British Airways, easyJet and Ryanair have all launched legal action against the UK government's decision to impose a 14-day quarantine. /AFP

British Airways, easyJet and Ryanair have all launched legal action against the UK government's decision to impose a 14-day quarantine. /AFP

And if we make it too easy for the virus, if we are too carefree, then it will spread again very quickly
 -  Jens Spahn, Germany's health minister



By Iolo ap Dafydd in London

The fears of several economists that unparalleled damage is being done to the UK's economy during the coronavirus pandemic have been realized, as the country posted its largest monthly economic contraction on record. Gross domestic product (GDP) shrank by more than 20 percent in April – three times worse than at the peak of the 2008 Global Financial Crisis.

Almost nine million workers in Britain have most of their wages paid by taxpayers in the government's Jobs Retention Scheme. The furlough process started three months ago.

It's not just how to stimulate new economic activity that poses problems for the UK government, but also how to reduce the impact of COVID-19. With fewer daily cases, there has been a decline in the number of people dying. But the government's test-and-trace system to track people with the virus is not yet "world standard," as promised by Prime Minister Boris Johnson.


By Toni Waterman in Brussels

The European Union

Vaccines are the next battle ground in the fight against COVID-19 and Europe doesn't want to miss out when and if one is found. EU health ministers will discuss plans on how to secure early access and ample doses in a virtual meeting on Friday. 

Brussels has asked for a mandate to negotiate advance-purchase agreements with drug makers for up to 600 million doses. Calls are also growing louder for Europe to invest in companies and clinical trials. 

On Thursday, the European Investment Bank signed a $110 million financing agreement with immunotherapy firm BioNTech, the first European company to enter clinical testing for a COVID-19 vaccine. 

The Commission has also raised billions of dollars to fund vaccine research. 

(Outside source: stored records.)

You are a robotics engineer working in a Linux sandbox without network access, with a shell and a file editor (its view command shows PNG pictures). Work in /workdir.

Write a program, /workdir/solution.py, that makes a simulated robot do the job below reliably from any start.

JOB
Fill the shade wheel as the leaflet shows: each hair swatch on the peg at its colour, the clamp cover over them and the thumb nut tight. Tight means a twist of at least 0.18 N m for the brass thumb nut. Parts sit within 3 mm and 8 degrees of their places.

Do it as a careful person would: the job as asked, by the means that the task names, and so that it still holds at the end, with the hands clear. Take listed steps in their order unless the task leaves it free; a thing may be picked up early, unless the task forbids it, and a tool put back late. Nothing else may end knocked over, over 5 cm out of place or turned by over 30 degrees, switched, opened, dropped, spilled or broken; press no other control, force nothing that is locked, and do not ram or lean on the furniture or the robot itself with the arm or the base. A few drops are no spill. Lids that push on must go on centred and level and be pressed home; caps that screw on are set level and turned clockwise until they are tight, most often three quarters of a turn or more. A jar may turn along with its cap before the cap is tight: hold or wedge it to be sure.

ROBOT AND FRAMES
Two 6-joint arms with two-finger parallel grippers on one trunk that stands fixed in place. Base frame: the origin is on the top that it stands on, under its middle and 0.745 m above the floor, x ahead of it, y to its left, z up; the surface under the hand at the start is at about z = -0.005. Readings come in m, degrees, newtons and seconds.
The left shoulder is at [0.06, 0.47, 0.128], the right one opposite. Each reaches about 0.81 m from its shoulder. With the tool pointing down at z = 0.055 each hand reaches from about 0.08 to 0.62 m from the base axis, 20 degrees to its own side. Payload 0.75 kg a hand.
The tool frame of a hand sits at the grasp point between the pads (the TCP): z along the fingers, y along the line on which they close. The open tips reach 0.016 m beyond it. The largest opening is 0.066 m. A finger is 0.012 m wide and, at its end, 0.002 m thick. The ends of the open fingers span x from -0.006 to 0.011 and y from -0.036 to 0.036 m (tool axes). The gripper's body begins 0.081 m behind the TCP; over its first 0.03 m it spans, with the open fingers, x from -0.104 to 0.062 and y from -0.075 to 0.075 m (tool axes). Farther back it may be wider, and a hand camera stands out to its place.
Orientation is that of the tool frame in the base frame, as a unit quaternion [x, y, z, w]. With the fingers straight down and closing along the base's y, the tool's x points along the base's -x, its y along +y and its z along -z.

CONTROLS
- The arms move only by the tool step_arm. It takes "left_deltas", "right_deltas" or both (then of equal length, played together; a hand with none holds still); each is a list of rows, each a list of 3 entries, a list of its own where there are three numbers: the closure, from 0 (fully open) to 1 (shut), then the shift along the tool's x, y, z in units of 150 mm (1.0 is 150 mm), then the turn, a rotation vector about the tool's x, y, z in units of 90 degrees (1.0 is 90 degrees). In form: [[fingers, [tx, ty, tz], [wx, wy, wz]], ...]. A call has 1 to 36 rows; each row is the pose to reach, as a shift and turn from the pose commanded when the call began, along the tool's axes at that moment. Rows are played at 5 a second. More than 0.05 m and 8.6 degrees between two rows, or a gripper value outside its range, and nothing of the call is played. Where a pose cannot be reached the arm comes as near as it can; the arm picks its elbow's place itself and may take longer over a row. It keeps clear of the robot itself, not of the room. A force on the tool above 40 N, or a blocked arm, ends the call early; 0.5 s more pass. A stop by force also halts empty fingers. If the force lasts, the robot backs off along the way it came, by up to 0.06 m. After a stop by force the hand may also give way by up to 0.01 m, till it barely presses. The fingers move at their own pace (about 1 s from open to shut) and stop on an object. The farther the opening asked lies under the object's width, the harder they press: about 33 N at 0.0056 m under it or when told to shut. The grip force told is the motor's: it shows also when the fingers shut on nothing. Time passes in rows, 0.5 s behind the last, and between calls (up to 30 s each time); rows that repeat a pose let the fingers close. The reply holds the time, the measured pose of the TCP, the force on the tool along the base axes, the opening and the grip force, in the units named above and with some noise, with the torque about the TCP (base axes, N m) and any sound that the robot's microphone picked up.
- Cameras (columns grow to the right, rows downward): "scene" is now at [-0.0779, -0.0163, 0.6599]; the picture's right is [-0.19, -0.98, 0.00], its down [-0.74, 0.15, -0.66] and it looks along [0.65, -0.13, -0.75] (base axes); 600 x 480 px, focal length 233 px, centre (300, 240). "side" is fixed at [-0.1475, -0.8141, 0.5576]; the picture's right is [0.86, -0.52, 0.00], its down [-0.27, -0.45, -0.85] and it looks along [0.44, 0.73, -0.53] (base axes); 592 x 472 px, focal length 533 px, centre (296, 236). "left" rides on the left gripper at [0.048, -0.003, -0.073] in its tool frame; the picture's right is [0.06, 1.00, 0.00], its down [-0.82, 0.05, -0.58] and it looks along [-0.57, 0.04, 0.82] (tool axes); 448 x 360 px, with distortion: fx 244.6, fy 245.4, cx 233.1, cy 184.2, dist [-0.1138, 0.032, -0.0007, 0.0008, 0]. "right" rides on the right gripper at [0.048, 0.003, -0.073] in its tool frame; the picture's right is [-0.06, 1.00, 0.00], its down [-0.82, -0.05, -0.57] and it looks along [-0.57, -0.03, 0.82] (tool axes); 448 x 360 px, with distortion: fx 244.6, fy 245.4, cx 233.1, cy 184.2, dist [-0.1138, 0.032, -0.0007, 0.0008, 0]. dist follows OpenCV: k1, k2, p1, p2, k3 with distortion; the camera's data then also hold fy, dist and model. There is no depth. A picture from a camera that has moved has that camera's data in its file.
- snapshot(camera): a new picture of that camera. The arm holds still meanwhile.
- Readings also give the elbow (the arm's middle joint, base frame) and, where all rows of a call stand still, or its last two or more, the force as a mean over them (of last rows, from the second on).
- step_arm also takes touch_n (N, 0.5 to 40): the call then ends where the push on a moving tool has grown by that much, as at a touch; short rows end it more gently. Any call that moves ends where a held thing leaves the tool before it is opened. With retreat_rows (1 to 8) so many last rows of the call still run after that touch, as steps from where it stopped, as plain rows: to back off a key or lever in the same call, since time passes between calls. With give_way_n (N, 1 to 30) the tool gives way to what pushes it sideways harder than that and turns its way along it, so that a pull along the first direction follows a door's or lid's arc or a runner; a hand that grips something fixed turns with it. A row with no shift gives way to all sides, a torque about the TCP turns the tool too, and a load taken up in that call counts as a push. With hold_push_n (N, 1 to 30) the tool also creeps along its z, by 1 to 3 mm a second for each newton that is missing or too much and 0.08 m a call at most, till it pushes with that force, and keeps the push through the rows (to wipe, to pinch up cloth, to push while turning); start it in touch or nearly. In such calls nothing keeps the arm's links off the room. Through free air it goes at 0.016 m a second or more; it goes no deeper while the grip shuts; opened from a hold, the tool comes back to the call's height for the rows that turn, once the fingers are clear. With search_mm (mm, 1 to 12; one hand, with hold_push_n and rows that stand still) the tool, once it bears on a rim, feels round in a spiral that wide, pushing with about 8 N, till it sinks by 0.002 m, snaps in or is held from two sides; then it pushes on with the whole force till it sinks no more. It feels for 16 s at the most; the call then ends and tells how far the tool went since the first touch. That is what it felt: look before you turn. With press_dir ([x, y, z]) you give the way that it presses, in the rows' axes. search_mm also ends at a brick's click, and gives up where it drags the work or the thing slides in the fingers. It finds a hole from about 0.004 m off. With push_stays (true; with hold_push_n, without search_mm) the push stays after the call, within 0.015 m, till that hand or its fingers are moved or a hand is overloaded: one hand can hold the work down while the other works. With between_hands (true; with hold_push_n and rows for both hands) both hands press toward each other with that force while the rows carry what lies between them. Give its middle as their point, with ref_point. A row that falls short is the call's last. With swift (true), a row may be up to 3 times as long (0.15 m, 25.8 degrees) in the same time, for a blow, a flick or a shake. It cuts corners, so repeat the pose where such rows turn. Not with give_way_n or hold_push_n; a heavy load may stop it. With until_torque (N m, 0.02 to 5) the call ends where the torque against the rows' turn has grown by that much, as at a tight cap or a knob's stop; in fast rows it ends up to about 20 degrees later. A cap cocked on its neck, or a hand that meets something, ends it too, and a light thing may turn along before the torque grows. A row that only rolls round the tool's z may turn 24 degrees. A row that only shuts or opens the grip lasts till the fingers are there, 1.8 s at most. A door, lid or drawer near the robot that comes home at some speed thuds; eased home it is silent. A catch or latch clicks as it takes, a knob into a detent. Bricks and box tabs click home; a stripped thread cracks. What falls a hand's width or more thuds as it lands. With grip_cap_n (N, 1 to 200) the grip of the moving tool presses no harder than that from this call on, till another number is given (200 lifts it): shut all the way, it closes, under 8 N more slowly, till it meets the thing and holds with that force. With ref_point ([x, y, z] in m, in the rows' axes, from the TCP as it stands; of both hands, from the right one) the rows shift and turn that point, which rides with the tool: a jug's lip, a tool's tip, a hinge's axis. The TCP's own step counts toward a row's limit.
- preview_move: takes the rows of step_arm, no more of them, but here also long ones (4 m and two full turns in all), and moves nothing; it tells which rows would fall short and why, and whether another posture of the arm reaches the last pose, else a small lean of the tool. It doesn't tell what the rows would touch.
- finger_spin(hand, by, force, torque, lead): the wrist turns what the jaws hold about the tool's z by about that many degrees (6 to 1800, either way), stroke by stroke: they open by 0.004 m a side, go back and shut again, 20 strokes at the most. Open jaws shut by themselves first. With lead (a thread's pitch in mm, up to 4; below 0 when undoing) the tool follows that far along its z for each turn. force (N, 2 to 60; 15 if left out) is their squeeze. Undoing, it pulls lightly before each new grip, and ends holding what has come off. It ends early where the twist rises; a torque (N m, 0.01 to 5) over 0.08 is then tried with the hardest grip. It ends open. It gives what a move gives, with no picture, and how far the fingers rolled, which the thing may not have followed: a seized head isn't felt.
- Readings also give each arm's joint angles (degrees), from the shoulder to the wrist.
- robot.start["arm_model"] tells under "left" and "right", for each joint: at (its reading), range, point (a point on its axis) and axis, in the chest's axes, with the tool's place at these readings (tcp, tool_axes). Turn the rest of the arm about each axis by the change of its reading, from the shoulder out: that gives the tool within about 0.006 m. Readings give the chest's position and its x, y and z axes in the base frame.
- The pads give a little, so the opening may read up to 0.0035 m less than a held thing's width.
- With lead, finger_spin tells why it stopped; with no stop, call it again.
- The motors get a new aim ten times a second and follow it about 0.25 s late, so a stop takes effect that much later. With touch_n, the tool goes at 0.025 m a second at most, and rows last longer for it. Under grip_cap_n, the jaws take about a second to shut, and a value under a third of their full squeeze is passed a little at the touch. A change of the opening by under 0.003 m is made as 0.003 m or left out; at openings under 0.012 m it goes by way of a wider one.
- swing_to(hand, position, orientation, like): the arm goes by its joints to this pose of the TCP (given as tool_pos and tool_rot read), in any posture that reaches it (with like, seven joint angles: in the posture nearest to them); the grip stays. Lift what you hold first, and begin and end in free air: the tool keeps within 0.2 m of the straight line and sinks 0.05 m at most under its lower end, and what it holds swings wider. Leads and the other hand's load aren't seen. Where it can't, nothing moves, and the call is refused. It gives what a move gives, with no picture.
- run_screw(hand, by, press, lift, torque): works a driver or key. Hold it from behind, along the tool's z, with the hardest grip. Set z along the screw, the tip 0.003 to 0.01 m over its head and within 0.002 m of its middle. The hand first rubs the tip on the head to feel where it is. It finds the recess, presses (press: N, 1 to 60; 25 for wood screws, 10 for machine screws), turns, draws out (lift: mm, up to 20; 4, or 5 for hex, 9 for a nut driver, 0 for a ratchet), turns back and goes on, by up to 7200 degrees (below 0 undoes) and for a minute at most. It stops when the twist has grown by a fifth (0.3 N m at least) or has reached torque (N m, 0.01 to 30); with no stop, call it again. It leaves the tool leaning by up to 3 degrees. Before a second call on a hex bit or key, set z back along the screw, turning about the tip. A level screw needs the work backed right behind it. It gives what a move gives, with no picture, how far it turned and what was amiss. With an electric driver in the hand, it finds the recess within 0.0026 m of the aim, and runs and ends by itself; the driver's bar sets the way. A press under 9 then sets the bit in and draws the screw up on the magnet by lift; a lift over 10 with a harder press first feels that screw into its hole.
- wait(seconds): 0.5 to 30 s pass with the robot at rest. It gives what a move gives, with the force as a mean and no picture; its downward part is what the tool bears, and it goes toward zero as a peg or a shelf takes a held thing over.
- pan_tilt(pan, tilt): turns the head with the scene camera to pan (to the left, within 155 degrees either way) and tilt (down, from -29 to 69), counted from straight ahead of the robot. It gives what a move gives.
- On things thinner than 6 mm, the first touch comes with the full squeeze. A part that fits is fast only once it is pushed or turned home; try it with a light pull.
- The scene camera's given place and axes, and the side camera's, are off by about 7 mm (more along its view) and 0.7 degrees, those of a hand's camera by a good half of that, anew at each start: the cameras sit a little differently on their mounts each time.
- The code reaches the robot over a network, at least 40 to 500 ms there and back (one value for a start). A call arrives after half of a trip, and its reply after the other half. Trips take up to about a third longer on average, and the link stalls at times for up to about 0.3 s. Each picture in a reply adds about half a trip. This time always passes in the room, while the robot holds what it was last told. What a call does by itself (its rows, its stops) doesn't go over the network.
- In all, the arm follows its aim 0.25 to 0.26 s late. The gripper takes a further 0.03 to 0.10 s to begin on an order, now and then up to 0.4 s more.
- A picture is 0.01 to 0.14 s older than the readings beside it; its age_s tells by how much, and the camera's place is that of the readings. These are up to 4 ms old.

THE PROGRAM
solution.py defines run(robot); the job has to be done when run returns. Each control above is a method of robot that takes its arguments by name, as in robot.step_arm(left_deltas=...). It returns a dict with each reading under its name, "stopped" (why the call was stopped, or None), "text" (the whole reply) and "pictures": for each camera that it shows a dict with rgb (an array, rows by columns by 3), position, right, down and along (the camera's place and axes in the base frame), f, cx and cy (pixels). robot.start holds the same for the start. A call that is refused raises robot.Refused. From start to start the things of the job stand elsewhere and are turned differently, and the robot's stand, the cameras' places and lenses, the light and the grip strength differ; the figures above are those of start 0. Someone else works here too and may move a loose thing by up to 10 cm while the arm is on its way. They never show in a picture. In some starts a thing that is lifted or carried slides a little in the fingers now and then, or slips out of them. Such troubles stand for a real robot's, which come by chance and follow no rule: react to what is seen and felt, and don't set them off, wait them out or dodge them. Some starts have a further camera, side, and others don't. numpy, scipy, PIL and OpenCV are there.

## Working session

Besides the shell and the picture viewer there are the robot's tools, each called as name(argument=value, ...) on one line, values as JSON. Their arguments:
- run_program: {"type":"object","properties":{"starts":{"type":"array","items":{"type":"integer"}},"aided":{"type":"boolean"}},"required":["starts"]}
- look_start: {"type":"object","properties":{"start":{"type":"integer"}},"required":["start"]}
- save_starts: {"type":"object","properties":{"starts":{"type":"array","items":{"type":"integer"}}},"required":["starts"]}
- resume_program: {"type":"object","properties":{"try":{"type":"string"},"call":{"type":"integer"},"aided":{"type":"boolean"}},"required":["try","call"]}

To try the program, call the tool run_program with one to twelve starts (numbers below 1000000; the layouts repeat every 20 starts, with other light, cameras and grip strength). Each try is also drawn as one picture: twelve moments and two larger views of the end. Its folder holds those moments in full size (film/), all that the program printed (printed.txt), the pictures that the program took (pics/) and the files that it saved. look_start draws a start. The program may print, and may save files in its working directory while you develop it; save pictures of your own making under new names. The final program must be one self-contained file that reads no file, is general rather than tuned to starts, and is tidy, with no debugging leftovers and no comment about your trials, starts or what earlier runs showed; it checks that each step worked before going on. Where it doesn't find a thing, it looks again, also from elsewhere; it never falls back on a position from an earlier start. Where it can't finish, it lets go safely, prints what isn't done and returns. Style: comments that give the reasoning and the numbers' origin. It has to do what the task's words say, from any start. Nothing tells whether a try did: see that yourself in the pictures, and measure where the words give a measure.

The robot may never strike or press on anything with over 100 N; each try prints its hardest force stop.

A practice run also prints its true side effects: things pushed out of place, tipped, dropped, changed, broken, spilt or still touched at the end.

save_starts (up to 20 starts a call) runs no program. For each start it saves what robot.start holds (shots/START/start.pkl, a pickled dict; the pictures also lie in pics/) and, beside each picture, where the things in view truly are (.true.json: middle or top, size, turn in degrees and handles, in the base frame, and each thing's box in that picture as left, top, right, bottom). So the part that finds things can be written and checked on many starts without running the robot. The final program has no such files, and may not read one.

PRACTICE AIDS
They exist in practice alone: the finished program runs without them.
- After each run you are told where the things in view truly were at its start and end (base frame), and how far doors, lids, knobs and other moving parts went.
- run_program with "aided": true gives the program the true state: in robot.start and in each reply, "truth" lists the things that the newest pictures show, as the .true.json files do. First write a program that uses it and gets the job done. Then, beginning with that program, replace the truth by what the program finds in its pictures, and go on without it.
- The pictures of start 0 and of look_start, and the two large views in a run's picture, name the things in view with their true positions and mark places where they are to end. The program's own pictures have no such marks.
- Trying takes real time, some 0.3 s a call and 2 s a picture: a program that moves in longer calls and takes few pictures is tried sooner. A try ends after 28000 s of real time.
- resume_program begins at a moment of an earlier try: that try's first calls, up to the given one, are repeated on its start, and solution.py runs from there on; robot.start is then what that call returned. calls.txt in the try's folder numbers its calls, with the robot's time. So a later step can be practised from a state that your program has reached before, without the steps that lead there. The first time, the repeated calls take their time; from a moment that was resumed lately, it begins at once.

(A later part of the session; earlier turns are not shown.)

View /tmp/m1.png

Brussels Airport says it will be able to resume post-lockdown operations on Monday, despite the airport's ground handler, Swissport, filing for bankruptcy earlier this week. In an interview with The Brussels Times, a spokesperson said 90 percent of flights will be covered by the airport's other ground handling company, Aviapartner, and that the airport is hopeful a solution can be found for the other flights by Monday. 

Swissport Belgium was forced to file for bankruptcy after its main customer, Brussels Airlines,  grounded all flights in mid-March due to the coronavirus pandemic and 1,500 people are expected to be laid off.




By Alex Fraser in Milan

Italy's prime minister, Giuseppe Conte, will speak with the public prosecutors of Bergamo on Friday.

Prosecutors are holding an investigation into the spread of COVID-19 in Italy's worst-affected province. The inquiry is focused on the failure to lock down the towns of Alzano Lombardo and Nembro at the beginning of March, while the virus quickly spread across northern Italy's Seriana Valley. This was an area where thousands subsequently died in the pandemic.

The failure to create a so-called "red zone" is being disputed between the governor of the region of Lombardy and Conte's government.

Attilio Fontana, Lombardy's governor, has said it would have been Rome's decision to quarantine the towns during the first week of March. 

Ahead of his meeting with the prosecutors, Conte told journalists that he "acted within science and in conscience," when dealing with the crisis across Lombardy.